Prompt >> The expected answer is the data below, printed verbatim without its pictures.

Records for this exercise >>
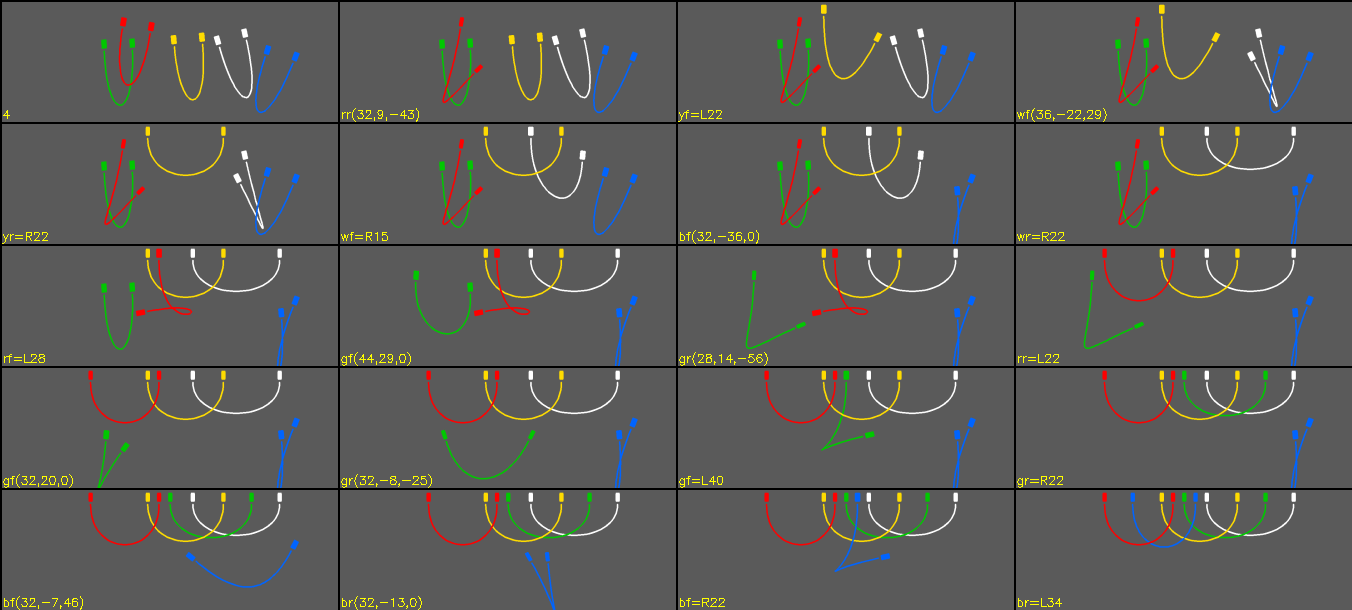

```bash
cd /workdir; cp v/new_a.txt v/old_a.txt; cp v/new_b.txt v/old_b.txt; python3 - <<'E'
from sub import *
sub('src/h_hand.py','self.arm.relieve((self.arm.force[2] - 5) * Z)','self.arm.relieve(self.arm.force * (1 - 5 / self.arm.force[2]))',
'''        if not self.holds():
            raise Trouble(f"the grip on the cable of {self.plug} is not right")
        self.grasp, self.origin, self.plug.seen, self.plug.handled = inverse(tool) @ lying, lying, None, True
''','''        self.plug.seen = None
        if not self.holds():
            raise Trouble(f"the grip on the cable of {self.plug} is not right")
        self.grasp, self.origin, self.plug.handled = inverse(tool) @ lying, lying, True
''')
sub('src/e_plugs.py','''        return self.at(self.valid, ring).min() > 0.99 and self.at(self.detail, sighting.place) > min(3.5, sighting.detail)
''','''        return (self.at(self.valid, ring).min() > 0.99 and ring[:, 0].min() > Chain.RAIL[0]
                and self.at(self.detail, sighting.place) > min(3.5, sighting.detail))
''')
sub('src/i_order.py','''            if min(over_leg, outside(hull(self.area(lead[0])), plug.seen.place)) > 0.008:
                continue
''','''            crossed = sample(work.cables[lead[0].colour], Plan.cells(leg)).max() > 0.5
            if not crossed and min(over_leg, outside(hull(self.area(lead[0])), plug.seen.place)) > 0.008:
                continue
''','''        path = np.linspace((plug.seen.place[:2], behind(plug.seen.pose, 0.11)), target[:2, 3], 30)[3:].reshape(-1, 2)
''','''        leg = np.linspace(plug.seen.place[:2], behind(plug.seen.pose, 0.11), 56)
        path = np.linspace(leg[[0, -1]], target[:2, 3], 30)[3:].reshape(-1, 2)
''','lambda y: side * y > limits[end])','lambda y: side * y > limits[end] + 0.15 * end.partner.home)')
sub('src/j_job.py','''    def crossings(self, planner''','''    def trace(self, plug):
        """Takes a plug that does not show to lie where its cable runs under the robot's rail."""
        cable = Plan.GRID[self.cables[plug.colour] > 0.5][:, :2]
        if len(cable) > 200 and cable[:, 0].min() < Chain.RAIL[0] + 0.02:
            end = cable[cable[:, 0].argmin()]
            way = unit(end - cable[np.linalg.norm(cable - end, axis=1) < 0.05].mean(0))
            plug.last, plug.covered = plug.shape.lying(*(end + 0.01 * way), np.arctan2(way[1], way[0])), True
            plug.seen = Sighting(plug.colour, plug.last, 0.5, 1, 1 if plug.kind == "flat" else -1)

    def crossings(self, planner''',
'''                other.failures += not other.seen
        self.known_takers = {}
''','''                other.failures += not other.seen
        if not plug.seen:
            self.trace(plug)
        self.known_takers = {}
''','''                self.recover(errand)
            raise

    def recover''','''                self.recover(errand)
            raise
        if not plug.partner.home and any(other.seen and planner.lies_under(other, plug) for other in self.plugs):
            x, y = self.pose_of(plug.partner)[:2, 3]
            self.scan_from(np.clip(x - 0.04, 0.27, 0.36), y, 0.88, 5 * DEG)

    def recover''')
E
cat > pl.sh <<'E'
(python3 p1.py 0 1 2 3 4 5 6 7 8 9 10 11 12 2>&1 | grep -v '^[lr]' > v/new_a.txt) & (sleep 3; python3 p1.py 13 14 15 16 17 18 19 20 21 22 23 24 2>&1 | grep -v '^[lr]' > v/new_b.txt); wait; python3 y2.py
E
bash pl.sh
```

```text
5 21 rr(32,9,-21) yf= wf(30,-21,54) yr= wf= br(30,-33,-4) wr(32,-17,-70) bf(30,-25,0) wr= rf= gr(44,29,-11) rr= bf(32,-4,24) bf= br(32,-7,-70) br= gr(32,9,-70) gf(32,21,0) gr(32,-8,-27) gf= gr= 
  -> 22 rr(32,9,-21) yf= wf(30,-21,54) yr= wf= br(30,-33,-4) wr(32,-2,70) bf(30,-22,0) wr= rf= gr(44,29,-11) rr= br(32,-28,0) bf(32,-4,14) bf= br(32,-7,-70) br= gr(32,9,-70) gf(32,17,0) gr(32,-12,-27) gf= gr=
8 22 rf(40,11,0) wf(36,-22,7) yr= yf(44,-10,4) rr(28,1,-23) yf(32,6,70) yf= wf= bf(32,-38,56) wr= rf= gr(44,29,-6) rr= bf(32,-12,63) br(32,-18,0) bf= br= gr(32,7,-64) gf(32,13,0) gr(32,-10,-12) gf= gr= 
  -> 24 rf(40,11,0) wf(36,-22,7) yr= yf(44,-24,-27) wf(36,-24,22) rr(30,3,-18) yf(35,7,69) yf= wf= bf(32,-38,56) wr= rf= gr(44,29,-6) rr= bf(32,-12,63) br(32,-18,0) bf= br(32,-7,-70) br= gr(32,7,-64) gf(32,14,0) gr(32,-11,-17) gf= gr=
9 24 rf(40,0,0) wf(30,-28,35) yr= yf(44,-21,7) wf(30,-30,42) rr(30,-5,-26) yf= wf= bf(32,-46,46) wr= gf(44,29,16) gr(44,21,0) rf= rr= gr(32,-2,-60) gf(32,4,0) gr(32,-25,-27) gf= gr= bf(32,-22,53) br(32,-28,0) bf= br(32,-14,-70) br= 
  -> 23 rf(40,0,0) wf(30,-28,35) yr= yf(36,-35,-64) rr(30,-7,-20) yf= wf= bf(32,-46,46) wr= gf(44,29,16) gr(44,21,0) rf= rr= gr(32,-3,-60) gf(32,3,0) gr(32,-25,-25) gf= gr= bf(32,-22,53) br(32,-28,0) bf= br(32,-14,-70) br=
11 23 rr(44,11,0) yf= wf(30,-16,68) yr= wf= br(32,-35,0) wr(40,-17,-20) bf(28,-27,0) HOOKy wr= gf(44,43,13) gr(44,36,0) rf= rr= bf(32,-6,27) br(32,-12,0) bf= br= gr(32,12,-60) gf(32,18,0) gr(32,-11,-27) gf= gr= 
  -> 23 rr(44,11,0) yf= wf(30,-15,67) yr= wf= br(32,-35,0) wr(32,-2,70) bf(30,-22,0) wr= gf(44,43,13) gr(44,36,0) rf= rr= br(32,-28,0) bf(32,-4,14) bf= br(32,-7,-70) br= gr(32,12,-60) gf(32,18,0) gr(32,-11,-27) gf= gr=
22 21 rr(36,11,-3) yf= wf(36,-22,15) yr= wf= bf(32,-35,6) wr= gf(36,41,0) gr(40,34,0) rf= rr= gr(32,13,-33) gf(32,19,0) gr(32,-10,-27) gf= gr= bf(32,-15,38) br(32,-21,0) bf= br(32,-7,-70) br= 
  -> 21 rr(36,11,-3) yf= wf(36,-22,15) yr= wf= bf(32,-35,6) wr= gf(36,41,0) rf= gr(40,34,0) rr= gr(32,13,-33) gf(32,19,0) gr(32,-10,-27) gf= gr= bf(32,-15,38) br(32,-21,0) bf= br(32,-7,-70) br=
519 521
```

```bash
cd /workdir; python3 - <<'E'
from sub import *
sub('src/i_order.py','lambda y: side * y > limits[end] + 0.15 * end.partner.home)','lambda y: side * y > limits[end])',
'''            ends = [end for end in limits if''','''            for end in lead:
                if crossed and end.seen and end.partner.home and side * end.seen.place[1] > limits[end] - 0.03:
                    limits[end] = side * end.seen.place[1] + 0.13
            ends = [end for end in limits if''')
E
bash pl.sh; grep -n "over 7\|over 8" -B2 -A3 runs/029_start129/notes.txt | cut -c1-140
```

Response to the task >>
```bash
cd /workdir; cp v/new_a.txt v/old_a.txt; cp v/new_b.txt v/old_b.txt; python3 - <<'E'
from sub import *
sub('src/h_hand.py','self.arm.relieve((self.arm.force[2] - 5) * Z)','self.arm.relieve(self.arm.force * (1 - 5 / self.arm.force[2]))',
'''        if not self.holds():
            raise Trouble(f"the grip on the cable of {self.plug} is not right")
        self.grasp, self.origin, self.plug.seen, self.plug.handled = inverse(tool) @ lying, lying, None, True
''','''        self.plug.seen = None
        if not self.holds():
            raise Trouble(f"the grip on the cable of {self.plug} is not right")
        self.grasp, self.origin, self.plug.handled = inverse(tool) @ lying, lying, True
''')
sub('src/e_plugs.py','''        return self.at(self.valid, ring).min() > 0.99 and self.at(self.detail, sighting.place) > min(3.5, sighting.detail)
''','''        return (self.at(self.valid, ring).min() > 0.99 and ring[:, 0].min() > Chain.RAIL[0]
                and self.at(self.detail, sighting.place) > min(3.5, sighting.detail))
''')
sub('src/i_order.py','''            if min(over_leg, outside(hull(self.area(lead[0])), plug.seen.place)) > 0.008:
                continue
''','''            crossed = sample(work.cables[lead[0].colour], Plan.cells(leg)).max() > 0.5
            if not crossed and min(over_leg, outside(hull(self.area(lead[0])), plug.seen.place)) > 0.008:
                continue
''','''        path = np.linspace((plug.seen.place[:2], behind(plug.seen.pose, 0.11)), target[:2, 3], 30)[3:].reshape(-1, 2)
''','''        leg = np.linspace(plug.seen.place[:2], behind(plug.seen.pose, 0.11), 56)
        path = np.linspace(leg[[0, -1]], target[:2, 3], 30)[3:].reshape(-1, 2)
''','lambda y: side * y > limits[end])','lambda y: side * y > limits[end] + 0.15 * end.partner.home)')
sub('src/j_job.py','''    def crossings(self, planner''','''    def trace(self, plug):
        """Takes a plug that does not show to lie where its cable runs under the robot's rail."""
        cable = Plan.GRID[self.cables[plug.colour] > 0.5][:, :2]
        if len(cable) > 200 and cable[:, 0].min() < Chain.RAIL[0] + 0.02:
            end = cable[cable[:, 0].argmin()]
            way = unit(end - cable[np.linalg.norm(cable - end, axis=1) < 0.05].mean(0))
            plug.last, plug.covered = plug.shape.lying(*(end + 0.01 * way), np.arctan2(way[1], way[0])), True
            plug.seen = Sighting(plug.colour, plug.last, 0.5, 1, 1 if plug.kind == "flat" else -1)

    def crossings(self, planner''',
'''                other.failures += not other.seen
        self.known_takers = {}
''','''                other.failures += not other.seen
        if not plug.seen:
            self.trace(plug)
        self.known_takers = {}
''','''                self.recover(errand)
            raise

    def recover''','''                self.recover(errand)
            raise
        if not plug.partner.home and any(other.seen and planner.lies_under(other, plug) for other in self.plugs):
            x, y = self.pose_of(plug.partner)[:2, 3]
            self.scan_from(np.clip(x - 0.04, 0.27, 0.36), y, 0.88, 5 * DEG)

    def recover''')
E
cat > pl.sh <<'E'
(python3 p1.py 0 1 2 3 4 5 6 7 8 9 10 11 12 2>&1 | grep -v '^[lr]' > v/new_a.txt) & (sleep 3; python3 p1.py 13 14 15 16 17 18 19 20 21 22 23 24 2>&1 | grep -v '^[lr]' > v/new_b.txt); wait; python3 y2.py
E
bash pl.sh
```

```text
5 21 rr(32,9,-21) yf= wf(30,-21,54) yr= wf= br(30,-33,-4) wr(32,-17,-70) bf(30,-25,0) wr= rf= gr(44,29,-11) rr= bf(32,-4,24) bf= br(32,-7,-70) br= gr(32,9,-70) gf(32,21,0) gr(32,-8,-27) gf= gr= 
  -> 22 rr(32,9,-21) yf= wf(30,-21,54) yr= wf= br(30,-33,-4) wr(32,-2,70) bf(30,-22,0) wr= rf= gr(44,29,-11) rr= br(32,-28,0) bf(32,-4,14) bf= br(32,-7,-70) br= gr(32,9,-70) gf(32,17,0) gr(32,-12,-27) gf= gr=
8 22 rf(40,11,0) wf(36,-22,7) yr= yf(44,-10,4) rr(28,1,-23) yf(32,6,70) yf= wf= bf(32,-38,56) wr= rf= gr(44,29,-6) rr= bf(32,-12,63) br(32,-18,0) bf= br= gr(32,7,-64) gf(32,13,0) gr(32,-10,-12) gf= gr= 
  -> 24 rf(40,11,0) wf(36,-22,7) yr= yf(44,-24,-27) wf(36,-24,22) rr(30,3,-18) yf(35,7,69) yf= wf= bf(32,-38,56) wr= rf= gr(44,29,-6) rr= bf(32,-12,63) br(32,-18,0) bf= br(32,-7,-70) br= gr(32,7,-64) gf(32,14,0) gr(32,-11,-17) gf= gr=
9 24 rf(40,0,0) wf(30,-28,35) yr= yf(44,-21,7) wf(30,-30,42) rr(30,-5,-26) yf= wf= bf(32,-46,46) wr= gf(44,29,16) gr(44,21,0) rf= rr= gr(32,-2,-60) gf(32,4,0) gr(32,-25,-27) gf= gr= bf(32,-22,53) br(32,-28,0) bf= br(32,-14,-70) br= 
  -> 23 rf(40,0,0) wf(30,-28,35) yr= yf(36,-35,-64) rr(30,-7,-20) yf= wf= bf(32,-46,46) wr= gf(44,29,16) gr(44,21,0) rf= rr= gr(32,-3,-60) gf(32,3,0) gr(32,-25,-25) gf= gr= bf(32,-22,53) br(32,-28,0) bf= br(32,-14,-70) br=
11 23 rr(44,11,0) yf= wf(30,-16,68) yr= wf= br(32,-35,0) wr(40,-17,-20) bf(28,-27,0) HOOKy wr= gf(44,43,13) gr(44,36,0) rf= rr= bf(32,-6,27) br(32,-12,0) bf= br= gr(32,12,-60) gf(32,18,0) gr(32,-11,-27) gf= gr= 
  -> 23 rr(44,11,0) yf= wf(30,-15,67) yr= wf= br(32,-35,0) wr(32,-2,70) bf(30,-22,0) wr= gf(44,43,13) gr(44,36,0) rf= rr= br(32,-28,0) bf(32,-4,14) bf= br(32,-7,-70) br= gr(32,12,-60) gf(32,18,0) gr(32,-11,-27) gf= gr=
22 21 rr(36,11,-3) yf= wf(36,-22,15) yr= wf= bf(32,-35,6) wr= gf(36,41,0) gr(40,34,0) rf= rr= gr(32,13,-33) gf(32,19,0) gr(32,-10,-27) gf= gr= bf(32,-15,38) br(32,-21,0) bf= br(32,-7,-70) br= 
  -> 21 rr(36,11,-3) yf= wf(36,-22,15) yr= wf= bf(32,-35,6) wr= gf(36,41,0) rf= gr(40,34,0) rr= gr(32,13,-33) gf(32,19,0) gr(32,-10,-27) gf= gr= bf(32,-15,38) br(32,-21,0) bf= br(32,-7,-70) br=
519 521
```

```bash
cd /workdir; python3 - <<'E'
from sub import *
sub('src/i_order.py','lambda y: side * y > limits[end] + 0.15 * end.partner.home)','lambda y: side * y > limits[end])',
'''            ends = [end for end in limits if''','''            for end in lead:
                if crossed and end.seen and end.partner.home and side * end.seen.place[1] > limits[end] - 0.03:
                    limits[end] = side * end.seen.place[1] + 0.13
            ends = [end for end in limits if''')
E
bash pl.sh; grep -n "over 7\|over 8" -B2 -A3 runs/029_start129/notes.txt | cut -c1-140
```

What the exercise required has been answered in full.